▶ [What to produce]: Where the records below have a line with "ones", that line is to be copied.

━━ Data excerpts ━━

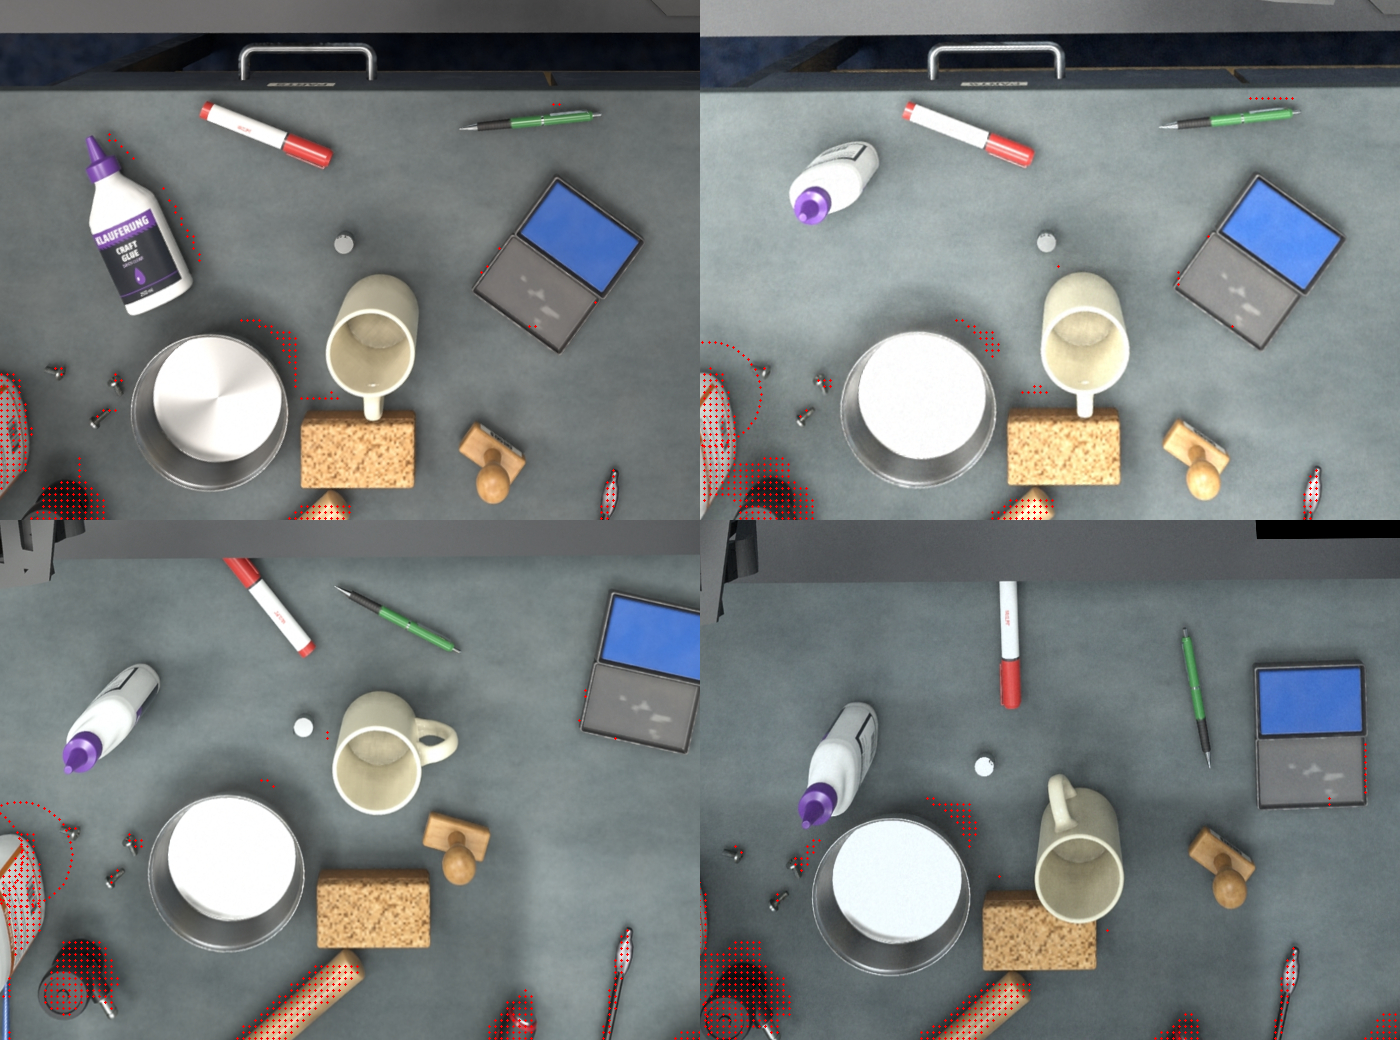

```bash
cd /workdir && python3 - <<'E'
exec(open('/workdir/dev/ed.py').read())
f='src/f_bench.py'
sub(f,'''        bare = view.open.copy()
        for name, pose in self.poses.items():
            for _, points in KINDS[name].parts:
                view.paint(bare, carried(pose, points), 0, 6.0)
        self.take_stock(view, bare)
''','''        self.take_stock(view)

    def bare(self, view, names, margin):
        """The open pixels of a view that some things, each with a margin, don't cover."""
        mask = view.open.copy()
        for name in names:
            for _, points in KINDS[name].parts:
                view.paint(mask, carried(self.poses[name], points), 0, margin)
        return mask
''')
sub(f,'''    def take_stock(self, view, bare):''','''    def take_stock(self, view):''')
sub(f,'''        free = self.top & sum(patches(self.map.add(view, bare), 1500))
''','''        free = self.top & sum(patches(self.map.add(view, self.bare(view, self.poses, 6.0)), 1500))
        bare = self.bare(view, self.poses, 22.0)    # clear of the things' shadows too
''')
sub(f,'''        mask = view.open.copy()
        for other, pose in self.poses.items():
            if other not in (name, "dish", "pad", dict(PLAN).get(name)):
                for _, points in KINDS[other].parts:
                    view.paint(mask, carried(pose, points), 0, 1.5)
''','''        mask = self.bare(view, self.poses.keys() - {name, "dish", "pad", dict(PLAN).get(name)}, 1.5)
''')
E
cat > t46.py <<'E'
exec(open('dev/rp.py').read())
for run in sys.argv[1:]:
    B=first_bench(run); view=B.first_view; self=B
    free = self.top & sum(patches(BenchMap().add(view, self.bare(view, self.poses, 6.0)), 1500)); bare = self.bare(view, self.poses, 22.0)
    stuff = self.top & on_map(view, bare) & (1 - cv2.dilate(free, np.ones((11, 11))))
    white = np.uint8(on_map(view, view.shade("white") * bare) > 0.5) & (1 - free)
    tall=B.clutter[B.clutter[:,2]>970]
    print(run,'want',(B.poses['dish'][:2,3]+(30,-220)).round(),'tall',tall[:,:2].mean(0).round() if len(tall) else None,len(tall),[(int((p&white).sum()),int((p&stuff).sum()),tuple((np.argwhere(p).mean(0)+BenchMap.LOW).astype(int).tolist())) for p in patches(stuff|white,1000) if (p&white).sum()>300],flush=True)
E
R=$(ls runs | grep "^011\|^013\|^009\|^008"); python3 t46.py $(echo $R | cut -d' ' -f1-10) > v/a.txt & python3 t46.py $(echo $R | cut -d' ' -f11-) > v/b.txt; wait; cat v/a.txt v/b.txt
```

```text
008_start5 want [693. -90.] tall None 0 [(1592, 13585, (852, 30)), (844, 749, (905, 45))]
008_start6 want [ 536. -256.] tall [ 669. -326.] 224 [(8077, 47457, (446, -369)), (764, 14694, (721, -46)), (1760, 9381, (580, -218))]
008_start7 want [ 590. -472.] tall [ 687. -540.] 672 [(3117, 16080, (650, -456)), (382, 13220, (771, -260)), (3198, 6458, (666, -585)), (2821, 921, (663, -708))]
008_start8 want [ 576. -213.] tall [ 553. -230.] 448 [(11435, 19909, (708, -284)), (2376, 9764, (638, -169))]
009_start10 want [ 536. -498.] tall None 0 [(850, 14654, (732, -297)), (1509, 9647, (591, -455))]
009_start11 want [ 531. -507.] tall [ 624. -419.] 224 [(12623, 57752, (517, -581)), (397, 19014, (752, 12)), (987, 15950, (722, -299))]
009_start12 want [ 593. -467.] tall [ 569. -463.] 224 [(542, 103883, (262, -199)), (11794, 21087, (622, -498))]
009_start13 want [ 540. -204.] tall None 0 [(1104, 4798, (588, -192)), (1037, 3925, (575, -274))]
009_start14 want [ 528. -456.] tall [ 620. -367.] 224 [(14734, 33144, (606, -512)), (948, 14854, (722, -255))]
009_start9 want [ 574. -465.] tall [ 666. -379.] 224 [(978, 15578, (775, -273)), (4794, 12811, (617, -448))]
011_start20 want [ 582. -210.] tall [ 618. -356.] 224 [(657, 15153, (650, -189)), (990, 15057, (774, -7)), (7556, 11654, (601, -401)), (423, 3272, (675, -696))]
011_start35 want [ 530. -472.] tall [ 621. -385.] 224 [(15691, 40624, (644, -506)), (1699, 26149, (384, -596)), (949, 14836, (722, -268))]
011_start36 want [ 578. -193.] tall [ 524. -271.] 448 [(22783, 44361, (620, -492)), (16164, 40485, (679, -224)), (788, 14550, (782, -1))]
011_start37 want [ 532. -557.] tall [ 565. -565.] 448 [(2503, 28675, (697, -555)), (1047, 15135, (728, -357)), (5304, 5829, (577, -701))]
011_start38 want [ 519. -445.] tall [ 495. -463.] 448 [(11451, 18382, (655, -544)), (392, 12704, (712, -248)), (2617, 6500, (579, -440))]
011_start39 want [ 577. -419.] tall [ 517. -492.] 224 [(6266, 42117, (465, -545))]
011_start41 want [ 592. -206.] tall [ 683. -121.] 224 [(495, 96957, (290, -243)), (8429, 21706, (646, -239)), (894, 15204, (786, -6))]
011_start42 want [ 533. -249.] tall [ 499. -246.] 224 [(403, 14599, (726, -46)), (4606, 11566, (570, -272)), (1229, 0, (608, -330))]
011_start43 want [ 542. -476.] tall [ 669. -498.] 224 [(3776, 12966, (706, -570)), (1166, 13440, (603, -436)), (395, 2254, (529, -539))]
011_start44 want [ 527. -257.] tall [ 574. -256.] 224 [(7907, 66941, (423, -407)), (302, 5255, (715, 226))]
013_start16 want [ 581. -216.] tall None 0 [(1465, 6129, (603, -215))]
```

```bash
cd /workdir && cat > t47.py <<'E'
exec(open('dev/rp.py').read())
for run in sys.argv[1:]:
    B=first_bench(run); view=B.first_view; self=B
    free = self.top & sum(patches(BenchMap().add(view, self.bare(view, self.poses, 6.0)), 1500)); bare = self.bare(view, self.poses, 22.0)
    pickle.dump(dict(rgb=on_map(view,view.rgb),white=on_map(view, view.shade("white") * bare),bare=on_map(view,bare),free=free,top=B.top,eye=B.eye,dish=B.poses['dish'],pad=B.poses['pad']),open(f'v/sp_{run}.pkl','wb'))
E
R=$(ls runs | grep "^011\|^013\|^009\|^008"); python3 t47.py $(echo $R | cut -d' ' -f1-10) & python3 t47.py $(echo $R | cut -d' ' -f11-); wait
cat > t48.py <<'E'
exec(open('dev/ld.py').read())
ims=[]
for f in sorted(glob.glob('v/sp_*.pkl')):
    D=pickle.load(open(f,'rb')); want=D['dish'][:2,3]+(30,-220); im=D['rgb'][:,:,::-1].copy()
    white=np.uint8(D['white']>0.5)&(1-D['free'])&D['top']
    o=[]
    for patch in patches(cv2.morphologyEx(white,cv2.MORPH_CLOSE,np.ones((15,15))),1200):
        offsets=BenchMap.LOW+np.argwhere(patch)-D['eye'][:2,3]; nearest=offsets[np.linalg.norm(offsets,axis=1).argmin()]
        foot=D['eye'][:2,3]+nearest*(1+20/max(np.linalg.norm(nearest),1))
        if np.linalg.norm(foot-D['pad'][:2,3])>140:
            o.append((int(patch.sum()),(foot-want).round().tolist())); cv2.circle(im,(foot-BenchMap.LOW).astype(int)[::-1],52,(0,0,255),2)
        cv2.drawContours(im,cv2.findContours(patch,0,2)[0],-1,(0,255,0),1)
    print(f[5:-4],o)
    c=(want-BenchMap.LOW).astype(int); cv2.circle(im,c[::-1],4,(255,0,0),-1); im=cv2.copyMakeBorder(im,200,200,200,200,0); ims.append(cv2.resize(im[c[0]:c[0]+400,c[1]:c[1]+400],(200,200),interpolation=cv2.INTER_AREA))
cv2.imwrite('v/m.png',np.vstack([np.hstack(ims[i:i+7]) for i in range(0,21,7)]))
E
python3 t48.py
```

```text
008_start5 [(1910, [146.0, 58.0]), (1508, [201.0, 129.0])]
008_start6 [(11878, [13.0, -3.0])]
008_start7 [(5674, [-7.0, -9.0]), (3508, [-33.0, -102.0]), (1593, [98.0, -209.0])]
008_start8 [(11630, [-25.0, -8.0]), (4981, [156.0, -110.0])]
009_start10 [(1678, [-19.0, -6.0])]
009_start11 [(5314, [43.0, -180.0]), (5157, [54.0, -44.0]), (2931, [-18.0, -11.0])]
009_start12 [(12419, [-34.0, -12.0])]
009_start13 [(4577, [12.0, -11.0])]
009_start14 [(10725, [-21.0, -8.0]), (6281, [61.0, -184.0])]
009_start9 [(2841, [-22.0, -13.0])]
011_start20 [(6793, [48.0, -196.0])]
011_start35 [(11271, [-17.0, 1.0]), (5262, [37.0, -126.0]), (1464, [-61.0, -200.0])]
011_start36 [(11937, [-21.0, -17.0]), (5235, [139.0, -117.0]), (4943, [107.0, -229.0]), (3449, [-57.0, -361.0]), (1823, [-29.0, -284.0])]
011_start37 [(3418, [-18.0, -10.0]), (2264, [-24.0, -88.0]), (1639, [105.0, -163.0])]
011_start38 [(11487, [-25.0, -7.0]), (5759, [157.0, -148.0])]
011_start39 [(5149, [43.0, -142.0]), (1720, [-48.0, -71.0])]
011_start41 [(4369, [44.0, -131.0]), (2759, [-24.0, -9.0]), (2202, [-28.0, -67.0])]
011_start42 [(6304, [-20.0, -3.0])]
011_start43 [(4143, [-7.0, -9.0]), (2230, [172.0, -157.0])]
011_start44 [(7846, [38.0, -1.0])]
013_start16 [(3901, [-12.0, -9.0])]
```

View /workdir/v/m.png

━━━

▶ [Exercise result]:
    stuff = self.top & on_map(view, bare) & (1 - cv2.dilate(free, np.ones((11, 11))))
    for patch in patches(cv2.morphologyEx(white,cv2.MORPH_CLOSE,np.ones((15,15))),1200):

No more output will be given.